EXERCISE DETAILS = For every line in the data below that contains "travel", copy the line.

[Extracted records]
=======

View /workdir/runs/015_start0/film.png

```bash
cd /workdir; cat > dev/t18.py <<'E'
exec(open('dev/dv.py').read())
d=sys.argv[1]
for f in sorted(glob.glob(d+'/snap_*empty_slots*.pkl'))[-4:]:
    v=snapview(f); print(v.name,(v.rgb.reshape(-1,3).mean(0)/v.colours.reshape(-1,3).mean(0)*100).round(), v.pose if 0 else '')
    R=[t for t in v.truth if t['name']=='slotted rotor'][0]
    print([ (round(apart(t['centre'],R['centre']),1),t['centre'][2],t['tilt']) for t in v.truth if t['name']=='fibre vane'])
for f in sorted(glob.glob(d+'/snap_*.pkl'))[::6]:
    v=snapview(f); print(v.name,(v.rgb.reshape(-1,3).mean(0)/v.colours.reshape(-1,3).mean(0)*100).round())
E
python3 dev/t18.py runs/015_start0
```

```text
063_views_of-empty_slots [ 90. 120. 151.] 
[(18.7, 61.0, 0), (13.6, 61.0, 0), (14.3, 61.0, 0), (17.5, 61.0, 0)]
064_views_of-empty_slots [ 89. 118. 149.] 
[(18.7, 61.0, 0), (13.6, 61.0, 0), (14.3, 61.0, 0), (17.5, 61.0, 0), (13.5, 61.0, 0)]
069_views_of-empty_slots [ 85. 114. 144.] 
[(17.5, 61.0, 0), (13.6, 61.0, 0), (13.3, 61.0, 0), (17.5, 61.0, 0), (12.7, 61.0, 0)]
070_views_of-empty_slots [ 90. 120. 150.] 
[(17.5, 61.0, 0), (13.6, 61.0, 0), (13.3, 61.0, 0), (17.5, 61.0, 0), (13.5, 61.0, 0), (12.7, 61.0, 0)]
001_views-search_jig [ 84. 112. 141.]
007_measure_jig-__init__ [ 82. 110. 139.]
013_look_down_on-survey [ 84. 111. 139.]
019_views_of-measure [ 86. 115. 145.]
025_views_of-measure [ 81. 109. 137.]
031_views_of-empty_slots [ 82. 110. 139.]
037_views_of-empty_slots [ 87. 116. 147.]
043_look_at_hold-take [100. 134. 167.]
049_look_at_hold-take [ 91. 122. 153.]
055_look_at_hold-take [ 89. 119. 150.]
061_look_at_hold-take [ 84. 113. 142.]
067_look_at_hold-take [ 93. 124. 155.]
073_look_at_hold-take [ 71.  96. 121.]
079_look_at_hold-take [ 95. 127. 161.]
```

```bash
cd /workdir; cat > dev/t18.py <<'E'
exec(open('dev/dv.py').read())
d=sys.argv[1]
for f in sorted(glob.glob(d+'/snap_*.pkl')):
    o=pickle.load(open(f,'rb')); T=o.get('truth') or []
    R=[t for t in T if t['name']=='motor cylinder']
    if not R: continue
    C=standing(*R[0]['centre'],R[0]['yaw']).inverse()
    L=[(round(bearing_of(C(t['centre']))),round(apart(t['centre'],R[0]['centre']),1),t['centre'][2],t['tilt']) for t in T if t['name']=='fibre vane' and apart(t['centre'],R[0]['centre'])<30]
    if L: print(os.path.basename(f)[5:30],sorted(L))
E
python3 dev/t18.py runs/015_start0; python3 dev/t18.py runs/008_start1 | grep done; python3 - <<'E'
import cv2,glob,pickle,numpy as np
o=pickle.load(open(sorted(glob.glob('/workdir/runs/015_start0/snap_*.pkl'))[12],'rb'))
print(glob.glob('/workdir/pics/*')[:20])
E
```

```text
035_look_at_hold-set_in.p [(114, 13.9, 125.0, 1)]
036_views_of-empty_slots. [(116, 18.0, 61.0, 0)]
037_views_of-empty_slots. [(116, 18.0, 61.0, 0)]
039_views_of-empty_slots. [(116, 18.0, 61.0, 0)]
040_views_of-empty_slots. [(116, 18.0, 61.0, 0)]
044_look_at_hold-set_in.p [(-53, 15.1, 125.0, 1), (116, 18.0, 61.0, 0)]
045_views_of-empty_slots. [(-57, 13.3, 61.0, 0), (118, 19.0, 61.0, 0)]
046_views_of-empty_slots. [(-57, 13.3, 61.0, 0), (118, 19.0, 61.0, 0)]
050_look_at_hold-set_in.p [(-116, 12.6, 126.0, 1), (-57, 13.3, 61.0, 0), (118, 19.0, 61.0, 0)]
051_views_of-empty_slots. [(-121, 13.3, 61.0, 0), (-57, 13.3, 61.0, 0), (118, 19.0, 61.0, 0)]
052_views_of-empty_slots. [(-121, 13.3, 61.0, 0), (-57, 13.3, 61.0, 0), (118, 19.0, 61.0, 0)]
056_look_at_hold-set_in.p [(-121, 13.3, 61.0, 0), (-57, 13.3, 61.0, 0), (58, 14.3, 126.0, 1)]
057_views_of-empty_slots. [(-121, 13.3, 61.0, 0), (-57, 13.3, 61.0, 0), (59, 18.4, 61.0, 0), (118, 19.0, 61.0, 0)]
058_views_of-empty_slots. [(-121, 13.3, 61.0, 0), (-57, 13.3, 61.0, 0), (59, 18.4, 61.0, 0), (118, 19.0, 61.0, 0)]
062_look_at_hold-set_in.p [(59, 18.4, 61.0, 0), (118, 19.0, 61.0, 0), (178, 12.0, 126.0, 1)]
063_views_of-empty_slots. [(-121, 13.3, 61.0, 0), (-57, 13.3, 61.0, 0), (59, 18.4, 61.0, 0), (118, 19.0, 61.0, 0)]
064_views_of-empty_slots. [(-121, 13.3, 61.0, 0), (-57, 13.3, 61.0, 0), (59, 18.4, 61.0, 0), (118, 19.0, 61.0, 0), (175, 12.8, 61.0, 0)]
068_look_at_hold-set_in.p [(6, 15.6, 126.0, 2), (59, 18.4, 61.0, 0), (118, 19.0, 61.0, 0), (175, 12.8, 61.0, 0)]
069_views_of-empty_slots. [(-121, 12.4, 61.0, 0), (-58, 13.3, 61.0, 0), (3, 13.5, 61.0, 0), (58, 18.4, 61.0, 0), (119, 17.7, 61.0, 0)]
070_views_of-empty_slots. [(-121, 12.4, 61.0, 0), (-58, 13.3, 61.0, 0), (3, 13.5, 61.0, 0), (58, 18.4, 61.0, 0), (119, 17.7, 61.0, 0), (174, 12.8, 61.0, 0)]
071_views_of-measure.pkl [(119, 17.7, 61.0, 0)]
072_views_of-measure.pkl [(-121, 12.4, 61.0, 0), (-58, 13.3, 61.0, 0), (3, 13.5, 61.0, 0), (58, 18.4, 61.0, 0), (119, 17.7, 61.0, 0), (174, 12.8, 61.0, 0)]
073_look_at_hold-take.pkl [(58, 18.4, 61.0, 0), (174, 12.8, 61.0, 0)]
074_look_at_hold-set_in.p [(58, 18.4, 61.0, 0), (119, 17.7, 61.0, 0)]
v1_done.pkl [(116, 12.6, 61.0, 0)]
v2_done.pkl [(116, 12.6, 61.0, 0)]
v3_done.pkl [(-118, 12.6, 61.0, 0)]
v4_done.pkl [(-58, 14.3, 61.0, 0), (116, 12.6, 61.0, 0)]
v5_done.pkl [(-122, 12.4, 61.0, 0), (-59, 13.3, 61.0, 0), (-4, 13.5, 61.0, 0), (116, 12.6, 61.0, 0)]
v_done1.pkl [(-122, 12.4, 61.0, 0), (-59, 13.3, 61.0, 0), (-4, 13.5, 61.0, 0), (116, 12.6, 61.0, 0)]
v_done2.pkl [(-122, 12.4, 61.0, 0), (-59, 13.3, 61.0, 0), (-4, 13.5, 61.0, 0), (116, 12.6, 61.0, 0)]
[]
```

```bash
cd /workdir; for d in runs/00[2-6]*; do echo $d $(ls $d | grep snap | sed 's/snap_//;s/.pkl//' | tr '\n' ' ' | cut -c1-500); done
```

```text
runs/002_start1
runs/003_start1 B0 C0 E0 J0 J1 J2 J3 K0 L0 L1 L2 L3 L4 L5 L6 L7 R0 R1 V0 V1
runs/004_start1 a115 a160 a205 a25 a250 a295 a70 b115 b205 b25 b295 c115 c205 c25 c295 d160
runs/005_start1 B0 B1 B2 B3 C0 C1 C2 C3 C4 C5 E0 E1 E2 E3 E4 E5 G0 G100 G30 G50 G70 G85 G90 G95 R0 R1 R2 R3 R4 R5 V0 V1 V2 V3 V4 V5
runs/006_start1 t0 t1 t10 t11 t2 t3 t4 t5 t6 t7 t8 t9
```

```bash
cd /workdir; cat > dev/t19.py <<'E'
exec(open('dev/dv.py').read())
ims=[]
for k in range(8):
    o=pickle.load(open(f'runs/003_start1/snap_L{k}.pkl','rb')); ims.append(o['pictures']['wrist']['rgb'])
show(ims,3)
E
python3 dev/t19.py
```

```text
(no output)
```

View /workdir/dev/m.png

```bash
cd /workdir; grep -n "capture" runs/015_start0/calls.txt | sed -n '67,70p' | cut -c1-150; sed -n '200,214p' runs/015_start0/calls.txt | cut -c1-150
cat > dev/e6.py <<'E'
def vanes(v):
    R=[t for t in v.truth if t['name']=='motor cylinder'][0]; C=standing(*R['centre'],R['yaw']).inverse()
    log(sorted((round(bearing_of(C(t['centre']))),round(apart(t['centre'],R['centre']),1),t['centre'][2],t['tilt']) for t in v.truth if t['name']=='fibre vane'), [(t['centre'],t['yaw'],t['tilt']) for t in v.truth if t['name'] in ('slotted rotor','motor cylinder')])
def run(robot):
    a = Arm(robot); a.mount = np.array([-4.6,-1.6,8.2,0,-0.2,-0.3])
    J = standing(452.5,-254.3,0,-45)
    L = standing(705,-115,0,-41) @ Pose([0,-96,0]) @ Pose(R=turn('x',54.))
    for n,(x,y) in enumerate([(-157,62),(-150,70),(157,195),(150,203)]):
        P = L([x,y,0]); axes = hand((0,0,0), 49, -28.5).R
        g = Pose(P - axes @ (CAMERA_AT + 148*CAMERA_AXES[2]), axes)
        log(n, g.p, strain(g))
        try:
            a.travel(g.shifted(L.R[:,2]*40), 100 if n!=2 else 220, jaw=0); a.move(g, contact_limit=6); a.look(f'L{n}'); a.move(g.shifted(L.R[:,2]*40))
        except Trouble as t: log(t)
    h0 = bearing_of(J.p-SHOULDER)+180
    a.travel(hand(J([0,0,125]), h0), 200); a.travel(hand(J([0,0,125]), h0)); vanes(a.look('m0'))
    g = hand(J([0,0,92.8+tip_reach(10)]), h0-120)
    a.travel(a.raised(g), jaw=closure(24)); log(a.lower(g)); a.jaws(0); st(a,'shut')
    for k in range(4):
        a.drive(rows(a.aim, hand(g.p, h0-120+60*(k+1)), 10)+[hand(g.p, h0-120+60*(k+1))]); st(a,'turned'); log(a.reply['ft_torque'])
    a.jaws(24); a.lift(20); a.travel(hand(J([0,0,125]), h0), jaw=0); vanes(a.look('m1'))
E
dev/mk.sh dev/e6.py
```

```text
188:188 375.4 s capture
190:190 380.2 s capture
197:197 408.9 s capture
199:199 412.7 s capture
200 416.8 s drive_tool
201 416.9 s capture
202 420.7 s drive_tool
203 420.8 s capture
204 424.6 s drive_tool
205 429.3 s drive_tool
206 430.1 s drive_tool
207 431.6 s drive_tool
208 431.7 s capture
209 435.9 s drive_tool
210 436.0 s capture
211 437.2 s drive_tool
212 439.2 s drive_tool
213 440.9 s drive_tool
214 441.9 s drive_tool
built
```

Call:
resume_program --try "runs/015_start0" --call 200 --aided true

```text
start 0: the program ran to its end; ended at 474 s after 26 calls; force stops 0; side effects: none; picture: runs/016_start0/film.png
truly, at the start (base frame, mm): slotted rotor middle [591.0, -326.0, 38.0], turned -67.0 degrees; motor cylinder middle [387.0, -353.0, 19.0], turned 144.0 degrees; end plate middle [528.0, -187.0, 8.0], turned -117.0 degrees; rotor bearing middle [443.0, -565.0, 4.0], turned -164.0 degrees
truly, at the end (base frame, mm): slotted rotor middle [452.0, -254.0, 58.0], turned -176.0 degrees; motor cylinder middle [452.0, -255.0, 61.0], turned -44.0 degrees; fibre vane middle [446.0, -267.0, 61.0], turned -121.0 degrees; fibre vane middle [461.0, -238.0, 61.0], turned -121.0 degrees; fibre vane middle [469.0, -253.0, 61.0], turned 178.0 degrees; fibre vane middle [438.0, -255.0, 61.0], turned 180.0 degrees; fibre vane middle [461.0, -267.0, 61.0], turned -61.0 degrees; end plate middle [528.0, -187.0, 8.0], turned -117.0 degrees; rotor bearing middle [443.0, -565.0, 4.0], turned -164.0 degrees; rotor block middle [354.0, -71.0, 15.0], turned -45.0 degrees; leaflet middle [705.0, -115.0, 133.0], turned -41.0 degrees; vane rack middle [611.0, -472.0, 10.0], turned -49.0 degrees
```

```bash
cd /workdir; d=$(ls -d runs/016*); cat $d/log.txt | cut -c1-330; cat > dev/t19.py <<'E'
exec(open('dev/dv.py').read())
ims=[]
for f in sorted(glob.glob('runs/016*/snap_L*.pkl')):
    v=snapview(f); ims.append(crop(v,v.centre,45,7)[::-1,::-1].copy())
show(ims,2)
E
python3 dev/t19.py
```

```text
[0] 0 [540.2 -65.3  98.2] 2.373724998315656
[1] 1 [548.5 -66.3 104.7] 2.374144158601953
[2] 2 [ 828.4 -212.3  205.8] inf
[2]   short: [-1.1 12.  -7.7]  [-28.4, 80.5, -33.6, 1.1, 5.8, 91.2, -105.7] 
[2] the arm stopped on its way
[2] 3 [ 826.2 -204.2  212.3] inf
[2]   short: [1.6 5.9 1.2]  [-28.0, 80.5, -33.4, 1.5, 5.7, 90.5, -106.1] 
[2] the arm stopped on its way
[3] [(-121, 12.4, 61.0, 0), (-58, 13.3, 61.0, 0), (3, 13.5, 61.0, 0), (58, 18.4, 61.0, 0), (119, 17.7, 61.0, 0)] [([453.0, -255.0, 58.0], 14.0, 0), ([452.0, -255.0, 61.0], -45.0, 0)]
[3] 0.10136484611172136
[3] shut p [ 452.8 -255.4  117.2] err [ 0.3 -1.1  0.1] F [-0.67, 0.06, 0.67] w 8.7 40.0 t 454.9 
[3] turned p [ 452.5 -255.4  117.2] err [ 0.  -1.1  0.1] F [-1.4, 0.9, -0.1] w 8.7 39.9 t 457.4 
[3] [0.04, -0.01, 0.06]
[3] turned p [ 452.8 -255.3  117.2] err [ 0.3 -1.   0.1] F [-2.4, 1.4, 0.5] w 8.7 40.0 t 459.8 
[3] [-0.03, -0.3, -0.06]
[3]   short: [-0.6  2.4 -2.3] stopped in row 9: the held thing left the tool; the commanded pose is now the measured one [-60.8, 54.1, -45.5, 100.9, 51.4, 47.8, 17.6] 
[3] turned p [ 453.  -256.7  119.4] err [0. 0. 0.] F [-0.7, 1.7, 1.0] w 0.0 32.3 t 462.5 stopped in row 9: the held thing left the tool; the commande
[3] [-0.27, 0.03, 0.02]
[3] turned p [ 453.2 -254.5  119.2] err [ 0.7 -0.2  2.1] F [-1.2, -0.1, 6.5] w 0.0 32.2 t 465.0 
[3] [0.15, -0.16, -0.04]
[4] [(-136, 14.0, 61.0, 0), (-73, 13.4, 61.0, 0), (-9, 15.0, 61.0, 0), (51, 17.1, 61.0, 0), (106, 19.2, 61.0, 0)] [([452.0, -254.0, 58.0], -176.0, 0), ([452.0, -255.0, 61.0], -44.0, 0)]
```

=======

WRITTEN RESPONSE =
            a.travel(g.shifted(L.R[:,2]*40), 100 if n!=2 else 220, jaw=0); a.move(g, contact_limit=6); a.look(f'L{n}'); a.move(g.shifted(L.R[:,2]*40))
    a.travel(hand(J([0,0,125]), h0), 200); a.travel(hand(J([0,0,125]), h0)); vanes(a.look('m0'))
    a.travel(a.raised(g), jaw=closure(24)); log(a.lower(g)); a.jaws(0); st(a,'shut')
    a.jaws(24); a.lift(20); a.travel(hand(J([0,0,125]), h0), jaw=0); vanes(a.look('m1'))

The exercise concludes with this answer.